Defendant was charged with rape, alleged to have been committed on March 28, 1975. A jury trial was held in December, at which time the court refused to allow defendant to offer evidence of the complainant’s record as a prostitute, in accordance with recently enacted CPL 60.42.1 Defendant was convicted2 and has moved to set aside the verdict prior to sentence on the grounds that by applying CPL 60.42 to the instant case the court violated the ex post facto clause of the Constitution and thereby committed reversible error.

The defendant maintains that the use of CPL 60.42 deprived him of defense and impaired a substantial right — namely, the right to impeach the credibility of the State’s principal witness by means of her prior criminal record. Prior to the enactment of the statute, defendant asserts that his constitutional right of confrontation permitted him to cast doubt on the complainant’s veracity by demonstrating that she had been convicted of any crime, and that this new legislation severely curtails the exercise of that right by excluding from evidence convictions for prostitution which are more than three years old.

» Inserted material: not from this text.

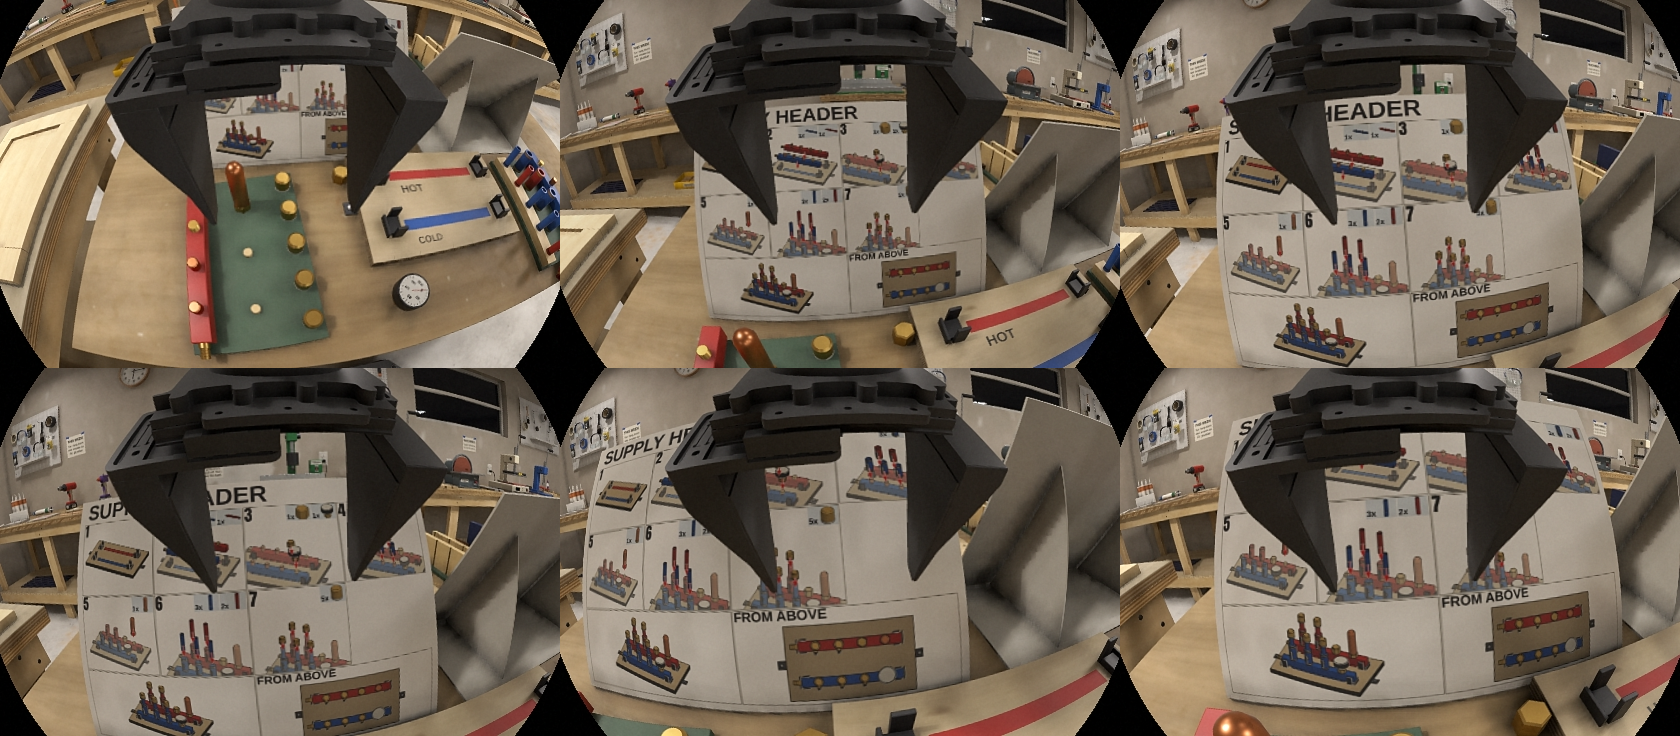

The People contend that the effect of CPL 60.42 is merely procedural and that it in no way alters the quantum or type of proof necessary for conviction. The ex post facto prohibition, the prosecution represents, has not been held to apply to procedural statutes, and therefore the court’s invocation of CPL 60.42 was entirely proper (see People v Nival, 33 NY2d 391).

CPL 60.42 provides:

"Rules of evidence; admissibility of evidence of victim’s sexual conduct in sex offense cases.
"Evidence of a victim’s sexual conduct shall not be admissible in a prosecution for an offense or an attempt to commit an offense defined in article one hundred thirty of the penal law unless such evidence:
[756]*756"1. proves or tends to prove specific instances of the victim’s prior sexual conduct with the accused; or
"2. proves or tends to prove that the victim has been convicted of an offense under section 230.00 of the penal law within three years prior to the sex offense which is the subject of the prosecution; or
"3. rebuts evidence introduced by the people of the victim’s failure to engage in sexual intercourse, deviate sexual intercourse or sexual contact during a given period of time; or
"4. rebuts evidence introduced by the people which proves or tends to prove that the accused is the cause of pregnancy or disease of the victim, or the source of semen found in the victim; or
"5. is determined by the court after an offer of proof by the accused outside the hearing of the jury, or such hearing as the court may require, and a statement by the court of its findings of fact essential to its determination, to be relevant and admissible in the interests of justice.”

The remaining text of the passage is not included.